Badan Pengawas Keuangan dan Pembangunan (BPKP) NTT dinilai melecehkan Laporan Hasil Pemeriksaan (LHP) Badan Pemeriksa Keuangan (BPK) RI terhadap proyek Pembangunan Fasilitas Pameran Kawasan NTT Fair karena Perhitungan Kerugian Negara (PKN) yang dilakukan BPKP NTT bertentangan dengan Hasil Audit Rutin yang telah dilakukan oleh BPK RI Perwakilan NTT.
Demikian Penilaian Kuasa Hukum mantan Kadis PUPR, Rusdinur, SH, MH dan Jefri Sameuel kepada wartawan Selasa (26/11/19) terkait hasil PKN proyek pembangunan Fasilitas Pemeran Kawasan NTT Fair yang disampaikan oleh saksi ahli dari BPKP NTT dalam sidang Senin (25/11/19) di Kupang.
“Hasil PKN BPKP NTT yang mencapai Rp 12 Milyar tersebut merupakan bentuk pelecehan terhadap BPKP RI Perwakilan NTT yang telah melakukan audit rutinnya dan hanya menemukan kelebihan pembayaran sekitar Rp 1,5 Milyar dan denda keterlambatan sekitar Rp 1,3 Milyar,” ujarnya.
Seharusnya sesuai etika pemeriksaan, jelas Rusdinur, BPKP NTT harus menindaklanjuti dan memperdalam LHP BPK RI (berdasarkan rekomendasi BPK RI, red) dengan audit investigasi terhadap apa yang sudah ditemukan BPK RI dalam pemeriksaan rutinnya.
“Yang terjadi di kasus ini aneh, PKN yang dilakukan oleh BPK RI hanya menghitung lurus apa yang diajukan Jaksa berdasarkan kekurangan volume pekerjaan proyek NTT Fair versi Politeknik Negeri Kupang.
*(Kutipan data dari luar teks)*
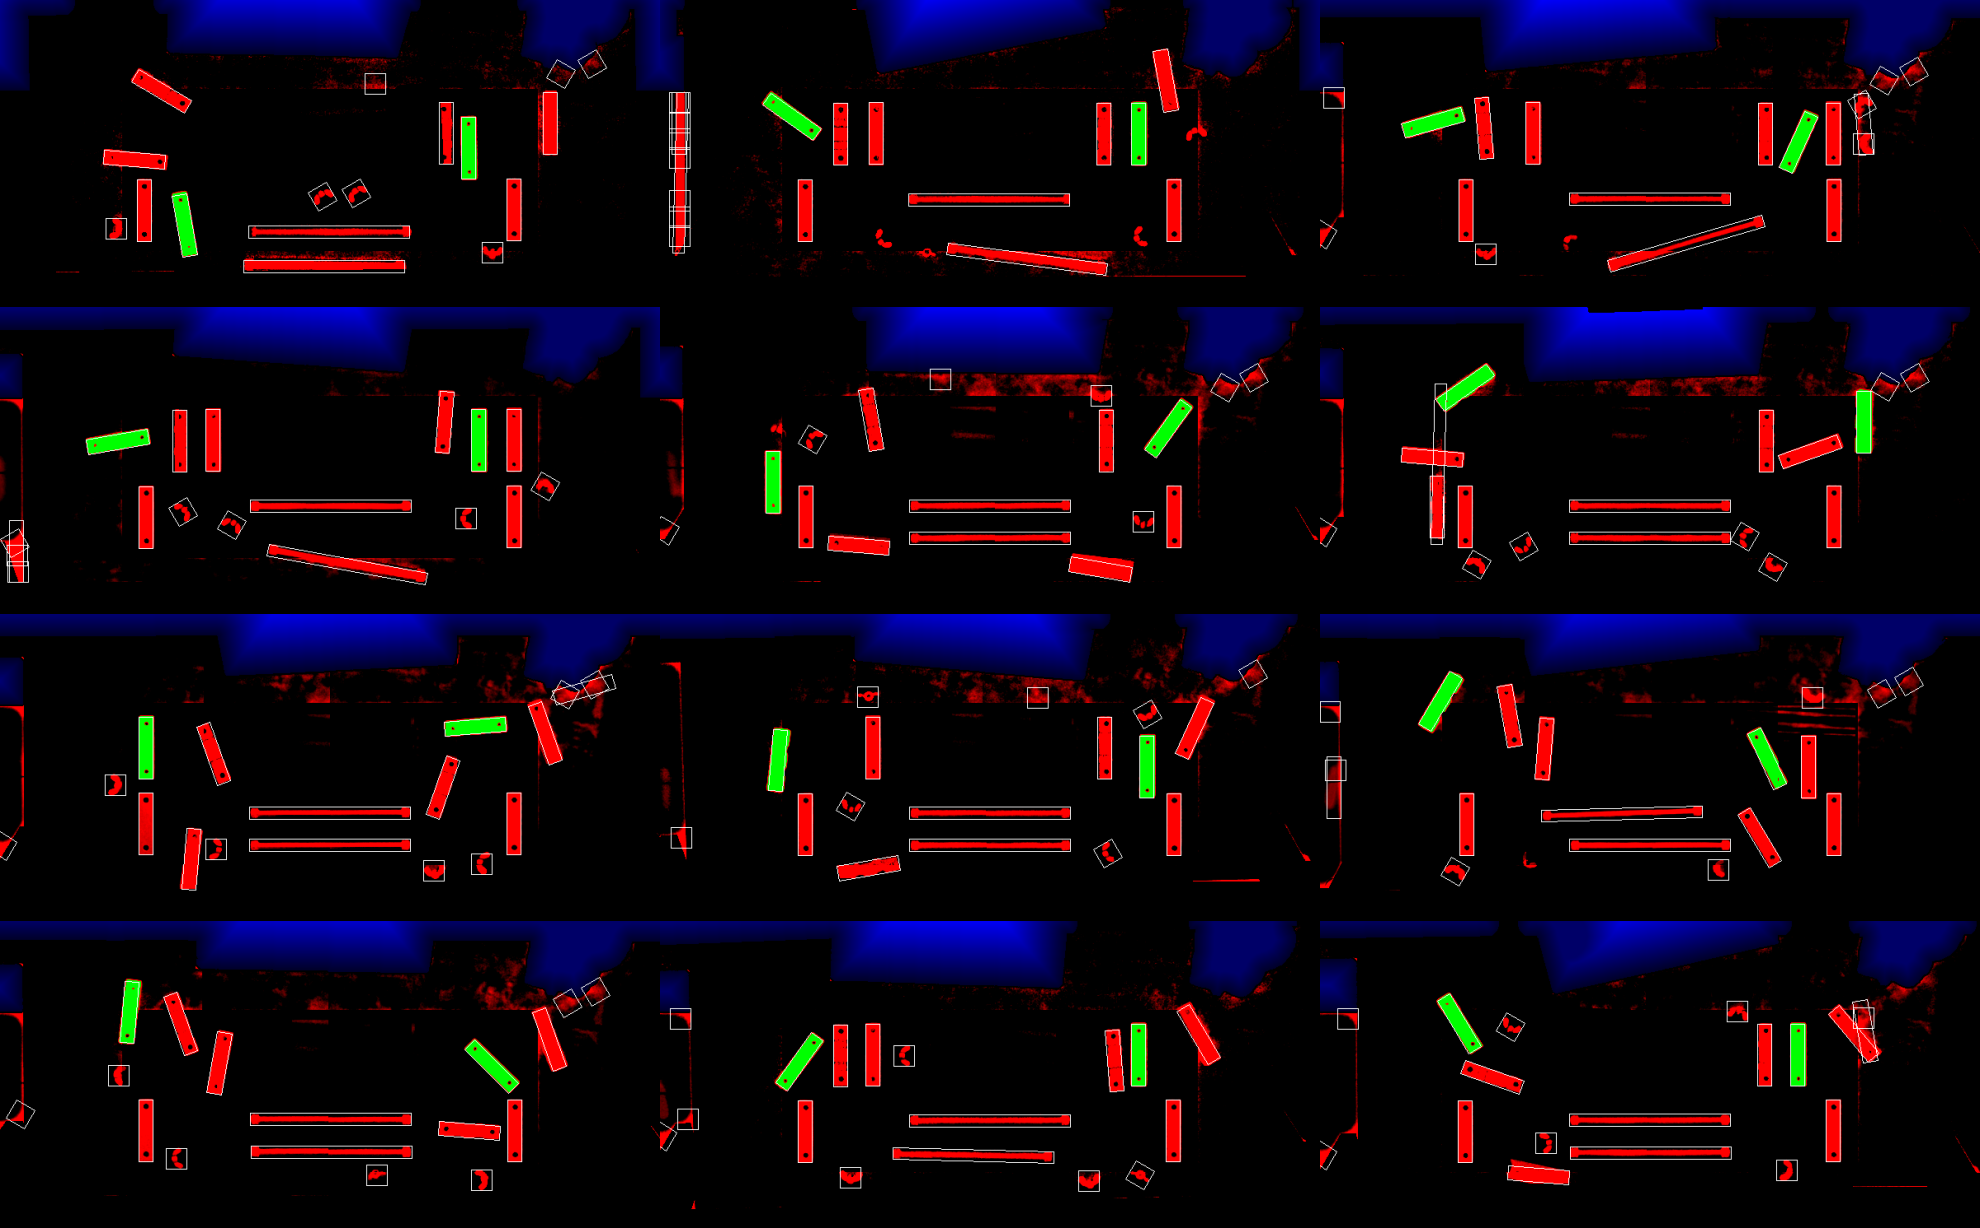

BPKP NTT kan tahu kalau prosentase kekurangan volume pekerjaan tidak sama dengan kerugian Negara,” tandasnya.
Menurut Rusdinur, harus dibedakan antara perhitungan kekurangan volume pekerjaan dan kerugian Negara. “PKN yang dilakukan oleh BPKP NTT sangat premature dan mengada-ada. Auditor BPKP seperti orang yang tak mengerti tentang kerugian Negara sehingga mengikuti saja apa yang dikehendaki Jaksa. Ini tidak benar.
Dalam menghitung kerugian Negara, jelas Rusdinur, banyak item yang harus diperhitungkan seperti pajak (PPN dan PPh Rp 3 M) yang telah dibayarkan kontraktor, pajak galian C yang telah dibayarkan, jaminan sisa hasil pekerjaan (Rp 7,2 M) yang telah dibayarkan disetor Bank NTT ke Kas Daerah, Jaminan Pelaksanaan proyek (Rp 2,6 M) yang telah disetor Jamkrida NTT ke Kas Daerah, dan juga Jaminan pemeliharaan (Rp 1,4 M) dan uang yang telah ditarik/disetor dari para tersangka/saksi sekitar Rp 2,2 M (sesuai pernyataan Aspidsus Kejati NTT kepada media, red).